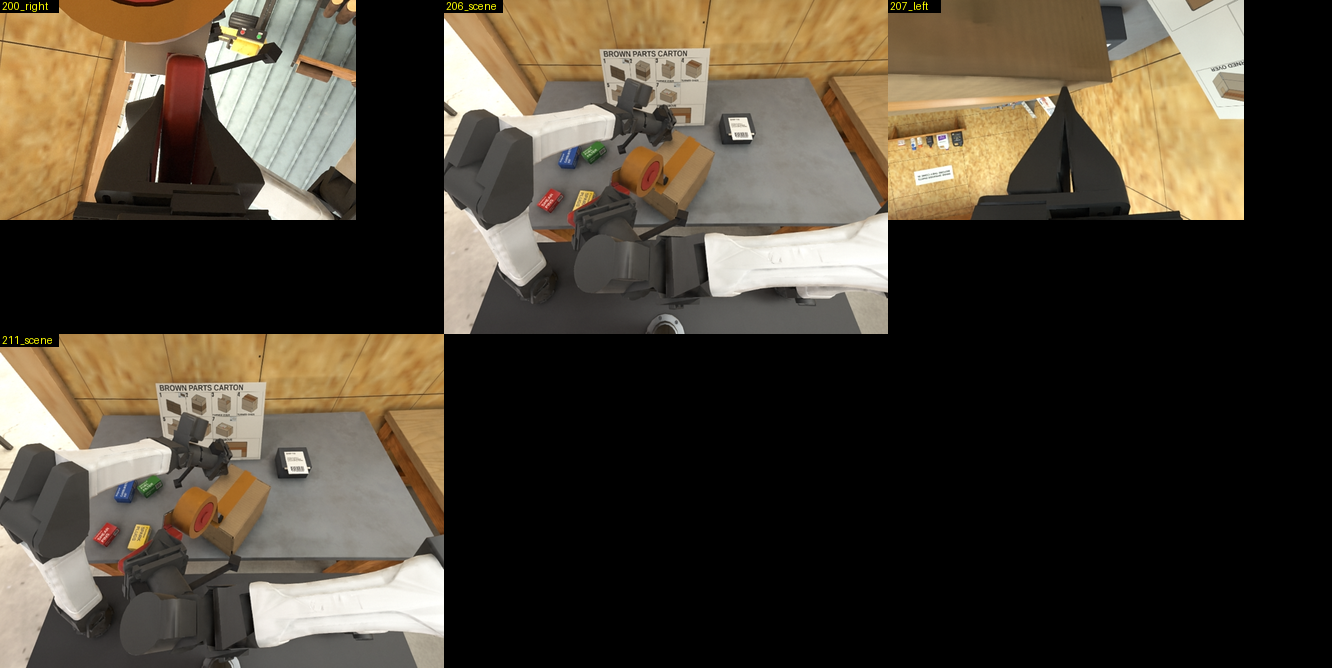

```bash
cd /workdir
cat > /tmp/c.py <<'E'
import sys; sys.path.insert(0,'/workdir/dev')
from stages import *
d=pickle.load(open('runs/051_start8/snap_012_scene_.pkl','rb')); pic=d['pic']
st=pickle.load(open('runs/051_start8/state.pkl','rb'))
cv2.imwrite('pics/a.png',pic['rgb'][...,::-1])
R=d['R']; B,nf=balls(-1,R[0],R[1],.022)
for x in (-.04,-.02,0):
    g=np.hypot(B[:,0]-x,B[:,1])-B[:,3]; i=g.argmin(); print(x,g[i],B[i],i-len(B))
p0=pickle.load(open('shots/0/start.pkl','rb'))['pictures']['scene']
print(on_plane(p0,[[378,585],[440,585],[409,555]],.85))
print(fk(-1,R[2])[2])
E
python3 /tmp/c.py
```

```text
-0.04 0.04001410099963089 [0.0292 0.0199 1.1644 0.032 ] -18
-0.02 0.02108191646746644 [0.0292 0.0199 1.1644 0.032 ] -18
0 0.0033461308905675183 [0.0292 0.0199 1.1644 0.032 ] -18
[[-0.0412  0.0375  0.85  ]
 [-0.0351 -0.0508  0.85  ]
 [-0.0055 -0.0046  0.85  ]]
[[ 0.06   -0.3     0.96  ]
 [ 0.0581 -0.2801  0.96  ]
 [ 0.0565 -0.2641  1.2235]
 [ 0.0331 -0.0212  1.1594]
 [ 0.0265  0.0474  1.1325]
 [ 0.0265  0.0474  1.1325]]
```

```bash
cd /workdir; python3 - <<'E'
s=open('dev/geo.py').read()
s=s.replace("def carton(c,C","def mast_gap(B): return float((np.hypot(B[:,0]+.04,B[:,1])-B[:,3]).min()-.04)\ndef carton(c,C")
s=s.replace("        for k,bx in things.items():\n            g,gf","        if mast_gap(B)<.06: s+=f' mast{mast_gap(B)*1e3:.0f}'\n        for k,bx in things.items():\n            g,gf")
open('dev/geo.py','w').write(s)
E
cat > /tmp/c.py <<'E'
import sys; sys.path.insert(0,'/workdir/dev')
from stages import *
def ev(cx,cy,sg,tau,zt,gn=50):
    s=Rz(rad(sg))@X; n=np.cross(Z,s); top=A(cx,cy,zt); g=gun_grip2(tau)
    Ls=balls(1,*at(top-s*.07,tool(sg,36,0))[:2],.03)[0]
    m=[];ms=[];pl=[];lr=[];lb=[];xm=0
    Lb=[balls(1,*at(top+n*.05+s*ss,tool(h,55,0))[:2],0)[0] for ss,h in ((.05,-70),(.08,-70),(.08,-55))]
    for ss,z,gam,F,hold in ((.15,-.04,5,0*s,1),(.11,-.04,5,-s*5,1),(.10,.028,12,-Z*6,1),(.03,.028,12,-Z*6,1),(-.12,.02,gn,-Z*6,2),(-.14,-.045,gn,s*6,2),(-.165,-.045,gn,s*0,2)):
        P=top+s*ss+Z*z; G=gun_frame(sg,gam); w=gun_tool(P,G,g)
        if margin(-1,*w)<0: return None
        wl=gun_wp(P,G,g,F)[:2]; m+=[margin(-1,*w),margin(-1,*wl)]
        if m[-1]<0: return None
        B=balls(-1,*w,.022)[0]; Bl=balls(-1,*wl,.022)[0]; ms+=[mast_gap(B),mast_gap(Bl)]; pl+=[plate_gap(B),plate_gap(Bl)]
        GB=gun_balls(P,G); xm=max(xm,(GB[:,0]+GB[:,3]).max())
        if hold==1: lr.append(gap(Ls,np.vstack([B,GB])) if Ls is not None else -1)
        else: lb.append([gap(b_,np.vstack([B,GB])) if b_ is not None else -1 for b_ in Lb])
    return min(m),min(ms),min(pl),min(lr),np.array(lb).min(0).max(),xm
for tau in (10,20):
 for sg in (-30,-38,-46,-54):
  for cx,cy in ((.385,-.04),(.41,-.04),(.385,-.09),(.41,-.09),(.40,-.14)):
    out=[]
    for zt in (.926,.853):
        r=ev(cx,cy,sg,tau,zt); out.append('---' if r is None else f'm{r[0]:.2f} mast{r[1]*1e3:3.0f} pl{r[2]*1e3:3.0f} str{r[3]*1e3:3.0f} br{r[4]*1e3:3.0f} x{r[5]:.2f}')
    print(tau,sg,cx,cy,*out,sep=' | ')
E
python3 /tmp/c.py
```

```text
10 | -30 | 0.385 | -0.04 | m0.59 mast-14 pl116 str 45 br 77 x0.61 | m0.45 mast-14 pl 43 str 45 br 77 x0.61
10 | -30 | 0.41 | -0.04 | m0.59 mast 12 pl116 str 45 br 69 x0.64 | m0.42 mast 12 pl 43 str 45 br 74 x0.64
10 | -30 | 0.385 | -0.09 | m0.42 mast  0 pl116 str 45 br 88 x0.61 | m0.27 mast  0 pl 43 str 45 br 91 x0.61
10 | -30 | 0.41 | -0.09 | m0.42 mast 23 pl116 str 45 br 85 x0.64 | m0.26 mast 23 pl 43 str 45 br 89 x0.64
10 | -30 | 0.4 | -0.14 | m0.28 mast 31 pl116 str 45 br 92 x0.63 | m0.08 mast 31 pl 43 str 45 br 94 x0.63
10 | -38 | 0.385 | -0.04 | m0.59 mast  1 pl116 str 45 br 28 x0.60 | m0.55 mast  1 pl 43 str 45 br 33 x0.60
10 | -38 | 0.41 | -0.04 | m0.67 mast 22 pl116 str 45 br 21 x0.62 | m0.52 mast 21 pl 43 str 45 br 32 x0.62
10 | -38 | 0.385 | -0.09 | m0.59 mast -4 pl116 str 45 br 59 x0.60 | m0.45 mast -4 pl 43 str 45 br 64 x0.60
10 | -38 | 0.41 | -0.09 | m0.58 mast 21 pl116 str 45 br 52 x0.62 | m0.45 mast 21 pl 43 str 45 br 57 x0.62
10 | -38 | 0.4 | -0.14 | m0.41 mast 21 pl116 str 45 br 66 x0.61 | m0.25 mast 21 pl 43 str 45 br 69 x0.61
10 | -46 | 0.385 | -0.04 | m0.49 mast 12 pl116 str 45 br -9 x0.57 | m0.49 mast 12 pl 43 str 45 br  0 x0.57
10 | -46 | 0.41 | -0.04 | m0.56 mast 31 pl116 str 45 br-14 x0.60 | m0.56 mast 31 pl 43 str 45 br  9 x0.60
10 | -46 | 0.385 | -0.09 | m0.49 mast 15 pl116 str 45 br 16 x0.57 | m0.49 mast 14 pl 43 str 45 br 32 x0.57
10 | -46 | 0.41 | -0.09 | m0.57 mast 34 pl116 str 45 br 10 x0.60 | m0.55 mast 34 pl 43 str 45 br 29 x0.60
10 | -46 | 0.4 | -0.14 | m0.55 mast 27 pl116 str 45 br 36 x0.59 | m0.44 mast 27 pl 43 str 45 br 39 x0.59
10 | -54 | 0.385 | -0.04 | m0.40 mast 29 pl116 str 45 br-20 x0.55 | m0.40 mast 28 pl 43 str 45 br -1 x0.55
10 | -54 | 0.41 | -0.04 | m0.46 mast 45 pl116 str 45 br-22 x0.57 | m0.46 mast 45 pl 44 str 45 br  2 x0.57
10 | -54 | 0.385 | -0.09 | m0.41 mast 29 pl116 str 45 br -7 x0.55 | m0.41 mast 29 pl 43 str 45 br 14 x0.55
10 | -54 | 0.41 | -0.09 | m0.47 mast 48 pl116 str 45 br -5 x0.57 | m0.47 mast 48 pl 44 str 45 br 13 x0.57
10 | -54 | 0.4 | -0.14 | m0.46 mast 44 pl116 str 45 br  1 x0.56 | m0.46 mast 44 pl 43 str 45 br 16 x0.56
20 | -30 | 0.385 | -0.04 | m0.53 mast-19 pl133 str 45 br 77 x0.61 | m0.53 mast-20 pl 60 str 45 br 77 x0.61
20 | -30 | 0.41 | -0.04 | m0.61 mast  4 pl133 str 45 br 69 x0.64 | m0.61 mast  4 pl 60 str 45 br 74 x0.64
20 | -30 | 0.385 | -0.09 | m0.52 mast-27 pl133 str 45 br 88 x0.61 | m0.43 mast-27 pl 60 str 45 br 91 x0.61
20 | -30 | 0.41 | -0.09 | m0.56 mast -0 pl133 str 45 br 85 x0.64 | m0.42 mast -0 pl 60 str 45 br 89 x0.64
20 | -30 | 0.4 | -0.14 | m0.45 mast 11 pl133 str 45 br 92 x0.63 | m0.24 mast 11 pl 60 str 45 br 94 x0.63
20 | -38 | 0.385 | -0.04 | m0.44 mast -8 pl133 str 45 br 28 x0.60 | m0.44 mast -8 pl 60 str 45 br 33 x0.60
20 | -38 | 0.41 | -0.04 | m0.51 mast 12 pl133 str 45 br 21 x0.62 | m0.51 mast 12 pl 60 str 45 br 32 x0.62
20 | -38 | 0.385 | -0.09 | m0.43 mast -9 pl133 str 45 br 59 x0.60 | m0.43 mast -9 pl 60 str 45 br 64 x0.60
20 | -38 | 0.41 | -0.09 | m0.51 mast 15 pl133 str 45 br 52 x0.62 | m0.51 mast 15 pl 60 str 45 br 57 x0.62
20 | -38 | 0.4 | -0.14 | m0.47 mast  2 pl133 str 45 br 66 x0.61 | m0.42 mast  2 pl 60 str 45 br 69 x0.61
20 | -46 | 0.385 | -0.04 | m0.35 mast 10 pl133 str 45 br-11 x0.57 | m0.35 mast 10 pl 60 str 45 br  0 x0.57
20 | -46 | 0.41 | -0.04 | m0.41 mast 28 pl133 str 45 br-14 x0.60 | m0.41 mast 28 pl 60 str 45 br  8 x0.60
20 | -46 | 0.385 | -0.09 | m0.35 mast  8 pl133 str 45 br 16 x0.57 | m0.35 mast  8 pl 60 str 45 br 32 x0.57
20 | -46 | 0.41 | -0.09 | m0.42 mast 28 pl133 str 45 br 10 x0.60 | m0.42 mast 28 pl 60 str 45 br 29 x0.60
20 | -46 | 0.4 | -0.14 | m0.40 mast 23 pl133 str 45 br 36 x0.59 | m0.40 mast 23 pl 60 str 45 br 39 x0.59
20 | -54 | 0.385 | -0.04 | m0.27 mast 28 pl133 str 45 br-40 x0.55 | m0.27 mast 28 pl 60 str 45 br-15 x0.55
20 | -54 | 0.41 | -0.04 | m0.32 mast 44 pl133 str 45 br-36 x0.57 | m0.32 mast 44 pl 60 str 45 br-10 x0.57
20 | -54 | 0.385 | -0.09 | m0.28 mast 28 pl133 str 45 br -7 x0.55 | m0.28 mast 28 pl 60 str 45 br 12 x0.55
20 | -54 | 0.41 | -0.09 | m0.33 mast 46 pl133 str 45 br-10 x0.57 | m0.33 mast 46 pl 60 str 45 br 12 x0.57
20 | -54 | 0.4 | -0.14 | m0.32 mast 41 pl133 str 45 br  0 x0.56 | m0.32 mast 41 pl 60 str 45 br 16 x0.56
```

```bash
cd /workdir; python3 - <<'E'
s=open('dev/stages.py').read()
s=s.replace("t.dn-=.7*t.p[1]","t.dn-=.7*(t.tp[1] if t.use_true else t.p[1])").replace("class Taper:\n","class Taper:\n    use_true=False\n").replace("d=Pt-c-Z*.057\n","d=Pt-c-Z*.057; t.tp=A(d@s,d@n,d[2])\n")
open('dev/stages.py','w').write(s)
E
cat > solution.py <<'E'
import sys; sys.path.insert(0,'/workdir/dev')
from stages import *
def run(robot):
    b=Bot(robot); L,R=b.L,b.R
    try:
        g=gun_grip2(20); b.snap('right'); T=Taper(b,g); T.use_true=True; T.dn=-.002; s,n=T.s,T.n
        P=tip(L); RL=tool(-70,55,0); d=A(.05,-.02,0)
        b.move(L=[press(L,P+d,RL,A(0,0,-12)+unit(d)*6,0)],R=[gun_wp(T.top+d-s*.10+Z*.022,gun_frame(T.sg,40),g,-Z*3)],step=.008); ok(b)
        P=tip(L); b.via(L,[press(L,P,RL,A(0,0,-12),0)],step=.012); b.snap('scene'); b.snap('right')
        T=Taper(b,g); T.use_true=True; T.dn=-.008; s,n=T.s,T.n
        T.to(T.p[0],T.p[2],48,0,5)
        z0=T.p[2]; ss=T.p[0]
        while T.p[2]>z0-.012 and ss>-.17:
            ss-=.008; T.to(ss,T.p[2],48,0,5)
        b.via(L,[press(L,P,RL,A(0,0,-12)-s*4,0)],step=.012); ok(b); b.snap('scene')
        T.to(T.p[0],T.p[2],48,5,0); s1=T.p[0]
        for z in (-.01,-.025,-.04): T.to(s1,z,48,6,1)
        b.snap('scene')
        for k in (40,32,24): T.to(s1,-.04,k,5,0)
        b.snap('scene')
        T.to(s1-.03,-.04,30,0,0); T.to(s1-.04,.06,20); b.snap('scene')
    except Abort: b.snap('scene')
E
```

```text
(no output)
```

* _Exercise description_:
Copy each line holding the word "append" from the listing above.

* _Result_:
        if hold==1: lr.append(gap(Ls,np.vstack([B,GB])) if Ls is not None else -1)
        else: lb.append([gap(b_,np.vstack([B,GB])) if b_ is not None else -1 for b_ in Lb])
        r=ev(cx,cy,sg,tau,zt); out.append('---' if r is None else f'm{r[0]:.2f} mast{r[1]*1e3:3.0f} pl{r[2]*1e3:3.0f} str{r[3]*1e3:3.0f} br{r[4]*1e3:3.0f} x{r[5]:.2f}')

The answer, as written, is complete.